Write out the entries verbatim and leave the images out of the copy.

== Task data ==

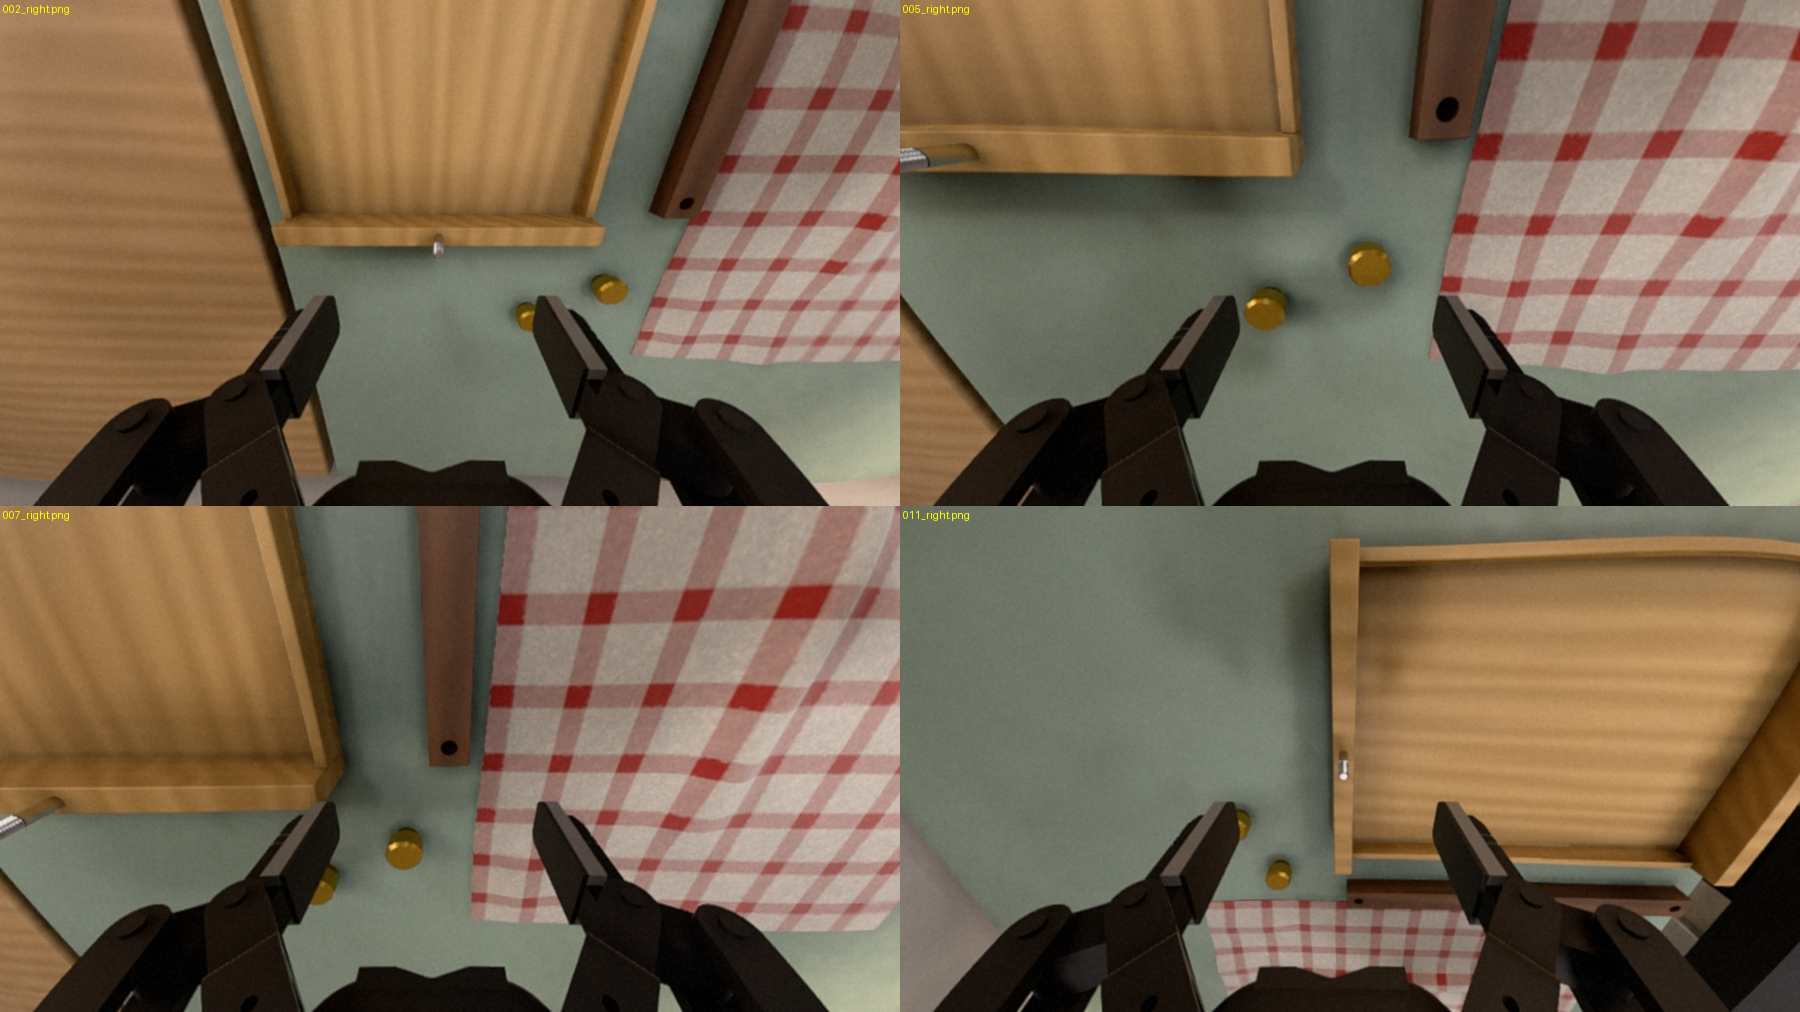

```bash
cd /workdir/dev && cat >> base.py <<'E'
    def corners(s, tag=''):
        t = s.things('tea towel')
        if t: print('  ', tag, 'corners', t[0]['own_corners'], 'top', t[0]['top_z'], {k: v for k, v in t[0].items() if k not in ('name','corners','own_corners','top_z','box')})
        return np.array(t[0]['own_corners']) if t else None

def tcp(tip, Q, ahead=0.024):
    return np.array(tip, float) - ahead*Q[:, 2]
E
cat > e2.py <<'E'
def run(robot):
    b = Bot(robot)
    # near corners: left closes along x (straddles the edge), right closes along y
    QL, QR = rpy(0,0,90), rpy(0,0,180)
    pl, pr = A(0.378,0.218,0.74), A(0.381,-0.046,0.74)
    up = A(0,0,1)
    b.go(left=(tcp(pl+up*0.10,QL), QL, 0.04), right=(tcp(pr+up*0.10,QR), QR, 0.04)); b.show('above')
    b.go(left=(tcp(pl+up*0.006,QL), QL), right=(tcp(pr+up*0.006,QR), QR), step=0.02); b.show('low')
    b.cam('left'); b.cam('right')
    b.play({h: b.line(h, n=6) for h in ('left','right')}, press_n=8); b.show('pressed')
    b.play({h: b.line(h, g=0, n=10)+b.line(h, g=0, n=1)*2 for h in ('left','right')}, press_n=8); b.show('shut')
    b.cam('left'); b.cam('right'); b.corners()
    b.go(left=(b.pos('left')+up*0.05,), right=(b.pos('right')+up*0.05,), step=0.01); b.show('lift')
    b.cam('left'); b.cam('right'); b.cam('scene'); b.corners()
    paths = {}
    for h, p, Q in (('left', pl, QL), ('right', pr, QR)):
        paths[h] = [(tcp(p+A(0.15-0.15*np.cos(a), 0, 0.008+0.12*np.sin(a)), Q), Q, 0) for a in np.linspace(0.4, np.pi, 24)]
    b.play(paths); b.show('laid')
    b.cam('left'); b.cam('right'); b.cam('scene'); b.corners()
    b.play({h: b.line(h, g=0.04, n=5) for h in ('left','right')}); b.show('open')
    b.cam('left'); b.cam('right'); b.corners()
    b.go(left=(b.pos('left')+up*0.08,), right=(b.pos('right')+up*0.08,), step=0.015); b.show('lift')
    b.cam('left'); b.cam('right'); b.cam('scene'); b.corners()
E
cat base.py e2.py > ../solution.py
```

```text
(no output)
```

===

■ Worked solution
```bash
cd /workdir/dev && cat >> base.py <<'E'
    def corners(s, tag=''):
        t = s.things('tea towel')
        if t: print('  ', tag, 'corners', t[0]['own_corners'], 'top', t[0]['top_z'], {k: v for k, v in t[0].items() if k not in ('name','corners','own_corners','top_z','box')})
        return np.array(t[0]['own_corners']) if t else None

def tcp(tip, Q, ahead=0.024):
    return np.array(tip, float) - ahead*Q[:, 2]
E
cat > e2.py <<'E'
def run(robot):
    b = Bot(robot)
    # near corners: left closes along x (straddles the edge), right closes along y
    QL, QR = rpy(0,0,90), rpy(0,0,180)
    pl, pr = A(0.378,0.218,0.74), A(0.381,-0.046,0.74)
    up = A(0,0,1)
    b.go(left=(tcp(pl+up*0.10,QL), QL, 0.04), right=(tcp(pr+up*0.10,QR), QR, 0.04)); b.show('above')
    b.go(left=(tcp(pl+up*0.006,QL), QL), right=(tcp(pr+up*0.006,QR), QR), step=0.02); b.show('low')
    b.cam('left'); b.cam('right')
    b.play({h: b.line(h, n=6) for h in ('left','right')}, press_n=8); b.show('pressed')
    b.play({h: b.line(h, g=0, n=10)+b.line(h, g=0, n=1)*2 for h in ('left','right')}, press_n=8); b.show('shut')
    b.cam('left'); b.cam('right'); b.corners()
    b.go(left=(b.pos('left')+up*0.05,), right=(b.pos('right')+up*0.05,), step=0.01); b.show('lift')
    b.cam('left'); b.cam('right'); b.cam('scene'); b.corners()
    paths = {}
    for h, p, Q in (('left', pl, QL), ('right', pr, QR)):
        paths[h] = [(tcp(p+A(0.15-0.15*np.cos(a), 0, 0.008+0.12*np.sin(a)), Q), Q, 0) for a in np.linspace(0.4, np.pi, 24)]
    b.play(paths); b.show('laid')
    b.cam('left'); b.cam('right'); b.cam('scene'); b.corners()
    b.play({h: b.line(h, g=0.04, n=5) for h in ('left','right')}); b.show('open')
    b.cam('left'); b.cam('right'); b.corners()
    b.go(left=(b.pos('left')+up*0.08,), right=(b.pos('right')+up*0.08,), step=0.015); b.show('lift')
    b.cam('left'); b.cam('right'); b.cam('scene'); b.corners()
E
cat base.py e2.py > ../solution.py
```

```text
(no output)
```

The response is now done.